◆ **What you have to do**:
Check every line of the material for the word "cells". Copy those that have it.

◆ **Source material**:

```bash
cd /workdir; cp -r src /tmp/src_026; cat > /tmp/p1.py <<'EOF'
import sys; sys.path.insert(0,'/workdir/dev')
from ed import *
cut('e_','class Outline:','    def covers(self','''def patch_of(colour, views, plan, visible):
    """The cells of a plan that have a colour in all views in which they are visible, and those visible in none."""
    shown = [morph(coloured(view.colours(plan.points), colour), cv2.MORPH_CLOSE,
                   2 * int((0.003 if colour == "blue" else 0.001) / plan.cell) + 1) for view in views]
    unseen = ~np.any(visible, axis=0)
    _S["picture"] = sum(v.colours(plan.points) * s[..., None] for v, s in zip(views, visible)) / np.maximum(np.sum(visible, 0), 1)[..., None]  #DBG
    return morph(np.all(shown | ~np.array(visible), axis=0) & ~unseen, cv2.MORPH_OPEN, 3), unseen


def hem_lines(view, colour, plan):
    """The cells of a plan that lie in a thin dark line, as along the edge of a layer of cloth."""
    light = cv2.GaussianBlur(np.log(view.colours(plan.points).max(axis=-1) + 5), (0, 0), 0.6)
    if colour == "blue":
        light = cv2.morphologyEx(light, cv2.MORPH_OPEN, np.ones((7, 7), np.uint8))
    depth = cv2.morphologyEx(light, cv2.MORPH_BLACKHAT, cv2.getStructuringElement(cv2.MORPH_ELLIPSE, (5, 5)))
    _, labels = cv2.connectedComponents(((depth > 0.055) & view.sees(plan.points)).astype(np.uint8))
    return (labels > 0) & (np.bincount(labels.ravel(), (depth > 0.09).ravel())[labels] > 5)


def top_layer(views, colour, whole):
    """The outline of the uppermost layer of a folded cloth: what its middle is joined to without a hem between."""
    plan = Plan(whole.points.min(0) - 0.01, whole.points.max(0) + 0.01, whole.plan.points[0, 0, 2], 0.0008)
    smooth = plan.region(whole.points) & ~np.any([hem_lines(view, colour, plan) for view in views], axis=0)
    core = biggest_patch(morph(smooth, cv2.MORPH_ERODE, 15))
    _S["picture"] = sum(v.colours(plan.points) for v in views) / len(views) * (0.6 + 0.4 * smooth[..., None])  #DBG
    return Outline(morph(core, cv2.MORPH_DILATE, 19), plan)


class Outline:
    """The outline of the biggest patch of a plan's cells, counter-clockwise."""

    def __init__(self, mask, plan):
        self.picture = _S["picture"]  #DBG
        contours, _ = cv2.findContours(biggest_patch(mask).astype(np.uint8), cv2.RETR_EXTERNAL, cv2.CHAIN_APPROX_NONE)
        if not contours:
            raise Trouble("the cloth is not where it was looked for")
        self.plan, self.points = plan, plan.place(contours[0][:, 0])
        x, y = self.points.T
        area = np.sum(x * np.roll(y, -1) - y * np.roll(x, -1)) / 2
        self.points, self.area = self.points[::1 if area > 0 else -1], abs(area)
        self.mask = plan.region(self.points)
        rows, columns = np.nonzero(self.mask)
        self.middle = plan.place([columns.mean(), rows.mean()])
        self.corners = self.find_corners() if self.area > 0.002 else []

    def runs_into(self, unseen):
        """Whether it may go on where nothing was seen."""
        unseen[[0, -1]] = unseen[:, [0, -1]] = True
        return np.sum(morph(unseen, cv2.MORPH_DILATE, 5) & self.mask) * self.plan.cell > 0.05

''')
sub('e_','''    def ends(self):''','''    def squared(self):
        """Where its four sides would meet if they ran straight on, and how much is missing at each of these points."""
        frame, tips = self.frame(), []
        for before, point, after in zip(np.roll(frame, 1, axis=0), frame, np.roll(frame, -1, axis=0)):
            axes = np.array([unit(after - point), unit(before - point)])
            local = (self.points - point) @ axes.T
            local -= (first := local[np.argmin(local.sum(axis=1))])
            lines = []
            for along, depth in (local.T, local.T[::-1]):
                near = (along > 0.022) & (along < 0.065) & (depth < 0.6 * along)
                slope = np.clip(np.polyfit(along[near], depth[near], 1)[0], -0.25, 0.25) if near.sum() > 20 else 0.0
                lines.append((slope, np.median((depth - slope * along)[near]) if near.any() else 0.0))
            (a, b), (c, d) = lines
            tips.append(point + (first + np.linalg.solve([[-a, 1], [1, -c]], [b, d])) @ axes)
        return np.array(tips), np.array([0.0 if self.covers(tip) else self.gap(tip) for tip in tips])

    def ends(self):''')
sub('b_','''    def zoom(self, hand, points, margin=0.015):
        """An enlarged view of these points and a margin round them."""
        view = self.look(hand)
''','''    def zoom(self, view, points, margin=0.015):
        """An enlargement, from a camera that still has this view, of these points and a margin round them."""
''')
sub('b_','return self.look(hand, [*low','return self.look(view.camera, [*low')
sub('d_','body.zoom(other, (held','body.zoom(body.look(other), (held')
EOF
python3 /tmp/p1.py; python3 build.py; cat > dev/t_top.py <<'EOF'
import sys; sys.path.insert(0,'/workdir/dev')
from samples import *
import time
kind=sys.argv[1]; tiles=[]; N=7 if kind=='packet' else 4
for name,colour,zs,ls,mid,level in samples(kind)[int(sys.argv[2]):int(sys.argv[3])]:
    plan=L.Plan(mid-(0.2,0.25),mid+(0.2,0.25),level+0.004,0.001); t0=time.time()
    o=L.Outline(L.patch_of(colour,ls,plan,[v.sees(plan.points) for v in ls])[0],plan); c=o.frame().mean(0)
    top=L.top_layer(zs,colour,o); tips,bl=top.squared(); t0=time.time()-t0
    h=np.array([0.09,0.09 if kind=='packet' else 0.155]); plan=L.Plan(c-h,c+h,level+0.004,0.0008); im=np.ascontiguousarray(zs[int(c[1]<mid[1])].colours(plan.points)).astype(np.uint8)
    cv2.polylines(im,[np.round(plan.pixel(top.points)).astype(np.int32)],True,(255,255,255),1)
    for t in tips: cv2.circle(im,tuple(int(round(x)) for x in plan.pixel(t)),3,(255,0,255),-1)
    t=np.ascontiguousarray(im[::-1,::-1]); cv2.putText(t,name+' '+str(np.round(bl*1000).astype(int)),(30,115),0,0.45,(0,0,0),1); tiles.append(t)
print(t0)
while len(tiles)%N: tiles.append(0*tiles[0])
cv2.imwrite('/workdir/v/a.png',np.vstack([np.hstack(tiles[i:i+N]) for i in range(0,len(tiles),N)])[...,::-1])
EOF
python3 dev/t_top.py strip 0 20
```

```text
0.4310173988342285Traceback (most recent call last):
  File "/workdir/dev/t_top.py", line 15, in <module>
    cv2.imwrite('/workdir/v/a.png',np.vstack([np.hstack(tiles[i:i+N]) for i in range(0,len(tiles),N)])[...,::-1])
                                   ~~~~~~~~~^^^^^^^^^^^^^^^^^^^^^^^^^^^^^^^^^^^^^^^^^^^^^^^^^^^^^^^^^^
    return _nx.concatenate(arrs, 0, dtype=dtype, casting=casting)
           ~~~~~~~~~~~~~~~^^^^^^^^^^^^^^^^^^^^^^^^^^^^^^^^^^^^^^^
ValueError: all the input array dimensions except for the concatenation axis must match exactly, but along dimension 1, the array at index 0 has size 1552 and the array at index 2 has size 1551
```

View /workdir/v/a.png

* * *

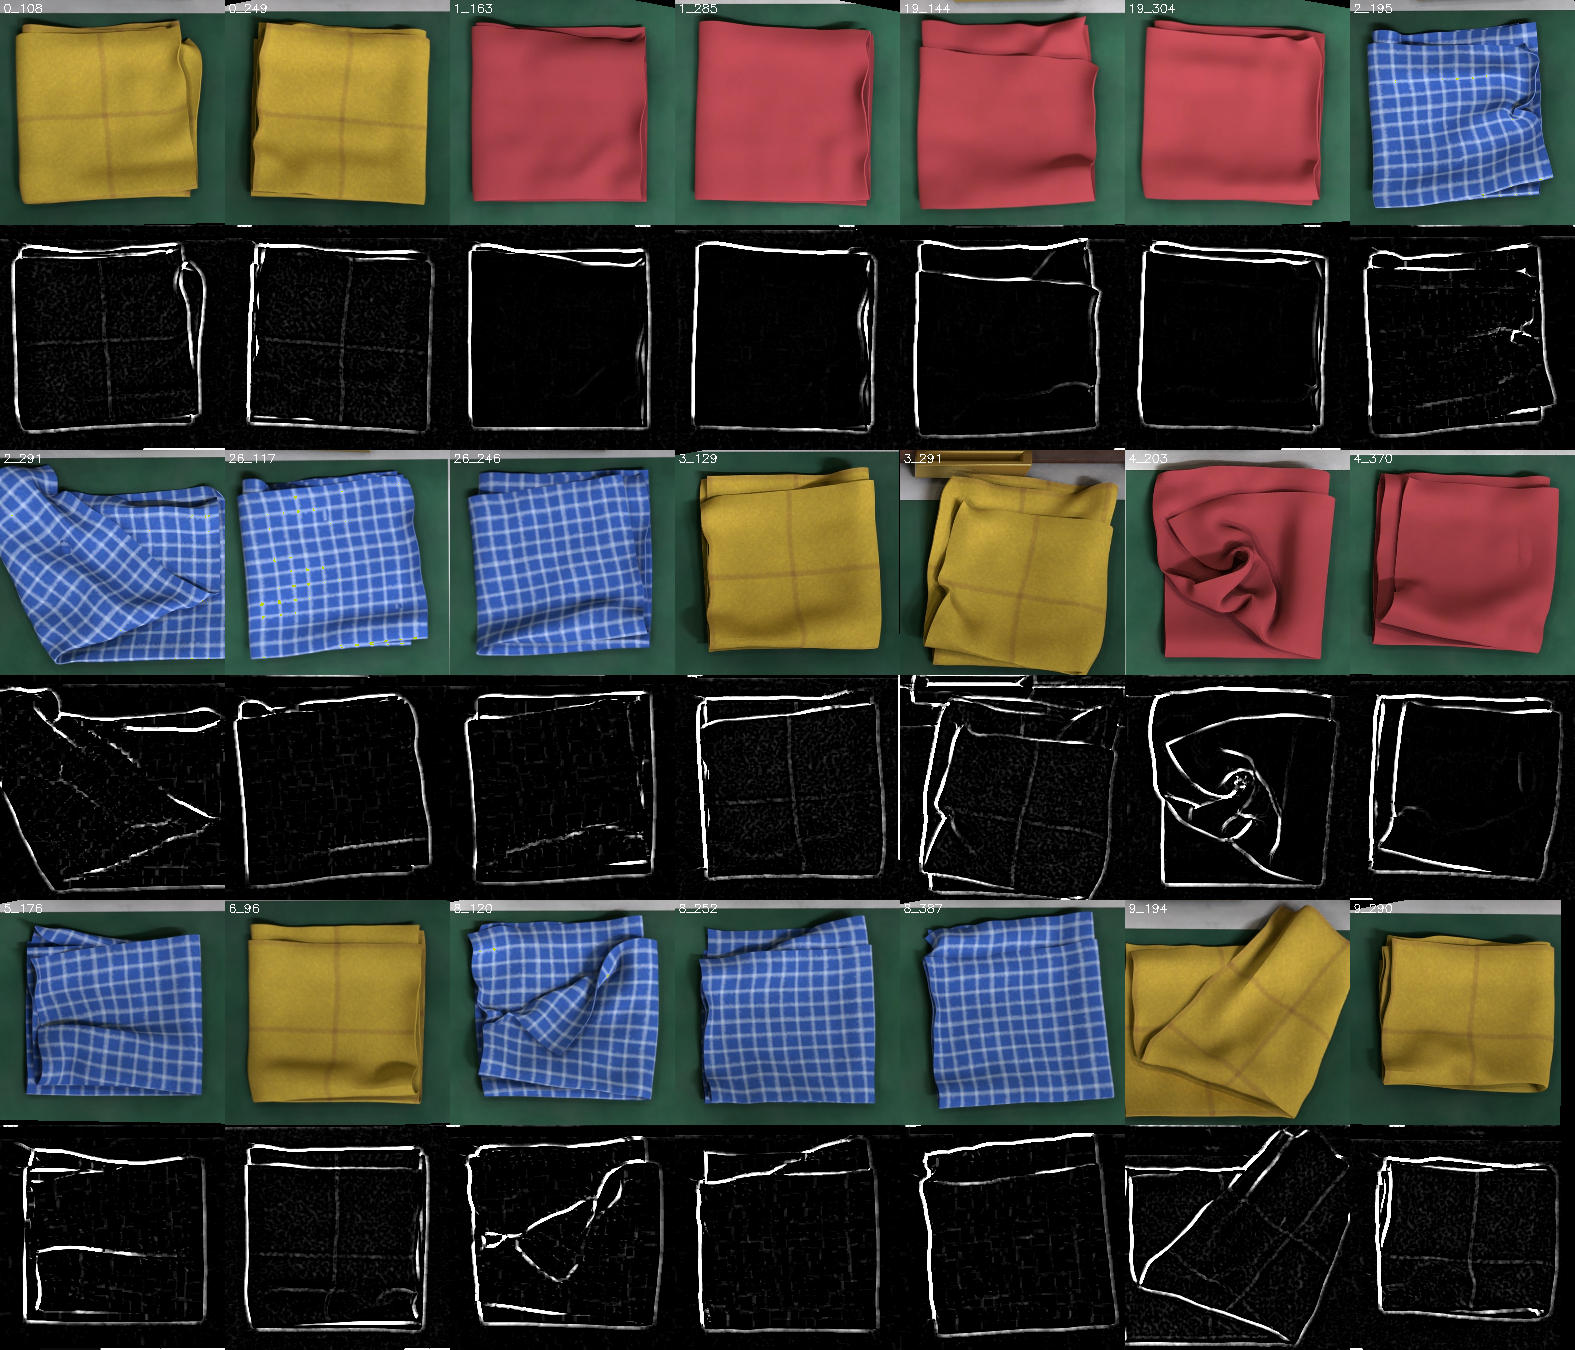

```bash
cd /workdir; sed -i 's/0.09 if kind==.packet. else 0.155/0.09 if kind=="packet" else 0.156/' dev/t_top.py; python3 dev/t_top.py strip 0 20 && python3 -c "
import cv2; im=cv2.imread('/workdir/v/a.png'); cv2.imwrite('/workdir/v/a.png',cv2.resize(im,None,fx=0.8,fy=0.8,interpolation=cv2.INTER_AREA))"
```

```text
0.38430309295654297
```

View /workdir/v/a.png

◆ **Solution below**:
    """The cells of a plan that have a colour in all views in which they are visible, and those visible in none."""
    """The cells of a plan that lie in a thin dark line, as along the edge of a layer of cloth."""
    """The outline of the biggest patch of a plan's cells, counter-clockwise."""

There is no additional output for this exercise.